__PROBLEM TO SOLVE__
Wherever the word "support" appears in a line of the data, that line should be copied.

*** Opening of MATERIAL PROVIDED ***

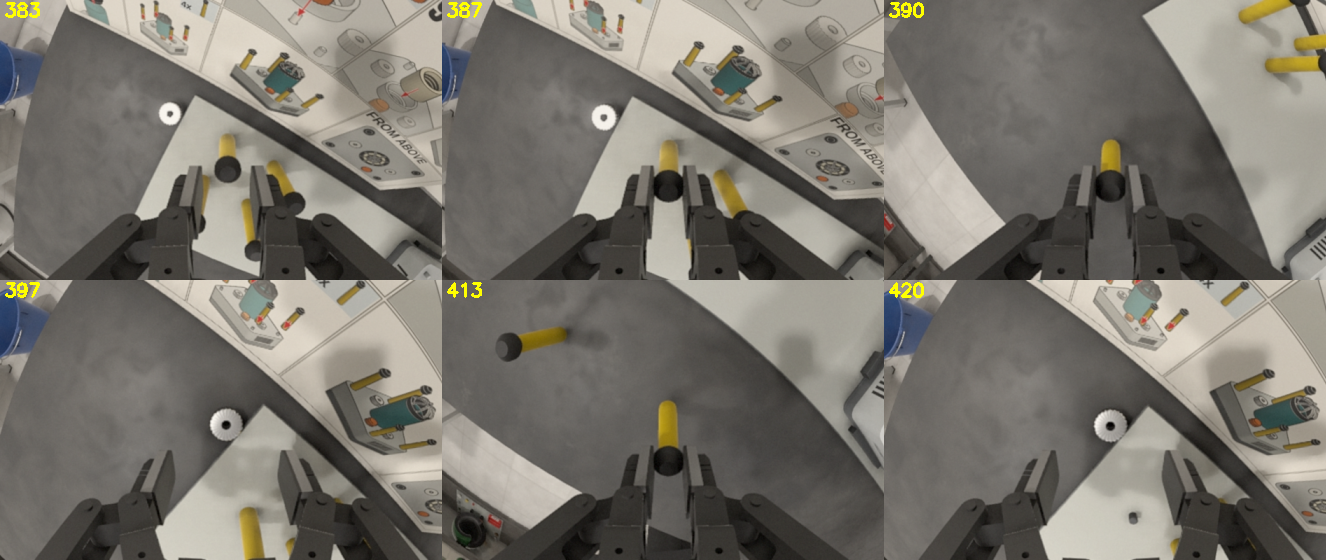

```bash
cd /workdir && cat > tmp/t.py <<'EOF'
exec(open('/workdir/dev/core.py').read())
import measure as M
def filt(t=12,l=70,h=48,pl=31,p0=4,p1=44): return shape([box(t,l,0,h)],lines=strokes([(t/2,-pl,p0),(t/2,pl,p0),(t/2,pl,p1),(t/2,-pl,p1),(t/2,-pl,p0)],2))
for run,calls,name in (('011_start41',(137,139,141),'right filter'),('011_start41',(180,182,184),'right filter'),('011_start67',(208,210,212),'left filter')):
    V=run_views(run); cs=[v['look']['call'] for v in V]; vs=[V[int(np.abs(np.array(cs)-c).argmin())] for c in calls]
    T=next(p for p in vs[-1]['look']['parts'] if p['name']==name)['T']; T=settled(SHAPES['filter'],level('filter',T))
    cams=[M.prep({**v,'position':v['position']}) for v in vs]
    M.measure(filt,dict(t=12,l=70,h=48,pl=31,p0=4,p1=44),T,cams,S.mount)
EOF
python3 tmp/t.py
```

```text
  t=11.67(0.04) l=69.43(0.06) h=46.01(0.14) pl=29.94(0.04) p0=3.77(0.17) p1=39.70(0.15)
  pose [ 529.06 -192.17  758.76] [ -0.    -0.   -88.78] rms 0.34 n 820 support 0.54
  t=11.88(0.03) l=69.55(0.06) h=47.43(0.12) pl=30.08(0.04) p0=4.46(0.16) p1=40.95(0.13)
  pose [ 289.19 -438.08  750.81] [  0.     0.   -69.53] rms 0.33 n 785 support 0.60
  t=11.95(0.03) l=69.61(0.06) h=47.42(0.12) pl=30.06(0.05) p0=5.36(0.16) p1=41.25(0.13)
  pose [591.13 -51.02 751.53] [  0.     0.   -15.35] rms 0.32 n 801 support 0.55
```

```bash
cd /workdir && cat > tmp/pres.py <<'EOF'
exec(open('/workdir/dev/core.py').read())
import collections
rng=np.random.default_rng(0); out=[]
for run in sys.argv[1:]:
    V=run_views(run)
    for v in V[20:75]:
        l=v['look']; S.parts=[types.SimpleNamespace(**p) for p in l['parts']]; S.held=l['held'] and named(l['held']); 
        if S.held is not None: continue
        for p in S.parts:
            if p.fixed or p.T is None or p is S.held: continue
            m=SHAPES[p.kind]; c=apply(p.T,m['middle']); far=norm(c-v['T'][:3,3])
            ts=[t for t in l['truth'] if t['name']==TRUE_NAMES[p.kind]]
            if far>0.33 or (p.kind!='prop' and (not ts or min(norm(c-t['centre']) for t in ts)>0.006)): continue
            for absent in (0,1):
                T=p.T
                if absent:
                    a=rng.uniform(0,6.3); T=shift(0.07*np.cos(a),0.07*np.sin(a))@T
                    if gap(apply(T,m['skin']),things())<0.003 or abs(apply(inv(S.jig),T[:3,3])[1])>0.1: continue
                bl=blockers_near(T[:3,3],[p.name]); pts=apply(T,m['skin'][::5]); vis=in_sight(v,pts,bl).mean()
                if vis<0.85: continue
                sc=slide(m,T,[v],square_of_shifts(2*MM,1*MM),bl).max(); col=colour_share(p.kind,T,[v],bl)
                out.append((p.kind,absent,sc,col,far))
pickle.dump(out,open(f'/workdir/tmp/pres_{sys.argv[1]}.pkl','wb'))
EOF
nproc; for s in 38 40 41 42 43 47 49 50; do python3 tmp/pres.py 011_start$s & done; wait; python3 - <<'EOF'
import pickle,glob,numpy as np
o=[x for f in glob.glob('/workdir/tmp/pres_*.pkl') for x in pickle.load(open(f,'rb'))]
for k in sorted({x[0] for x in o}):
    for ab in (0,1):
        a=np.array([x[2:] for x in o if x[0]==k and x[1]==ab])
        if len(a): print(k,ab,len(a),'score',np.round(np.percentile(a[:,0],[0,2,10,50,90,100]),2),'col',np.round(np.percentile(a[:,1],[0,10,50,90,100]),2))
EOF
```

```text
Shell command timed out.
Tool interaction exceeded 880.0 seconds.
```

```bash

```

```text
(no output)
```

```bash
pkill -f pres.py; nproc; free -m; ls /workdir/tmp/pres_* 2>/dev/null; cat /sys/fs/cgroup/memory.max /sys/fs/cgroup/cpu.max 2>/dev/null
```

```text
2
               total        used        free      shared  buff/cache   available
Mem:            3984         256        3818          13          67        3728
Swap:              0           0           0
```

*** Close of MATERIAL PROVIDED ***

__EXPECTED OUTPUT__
  pose [ 529.06 -192.17  758.76] [ -0.    -0.   -88.78] rms 0.34 n 820 support 0.54
  pose [ 289.19 -438.08  750.81] [  0.     0.   -69.53] rms 0.33 n 785 support 0.60
  pose [591.13 -51.02 751.53] [  0.     0.   -15.35] rms 0.32 n 801 support 0.55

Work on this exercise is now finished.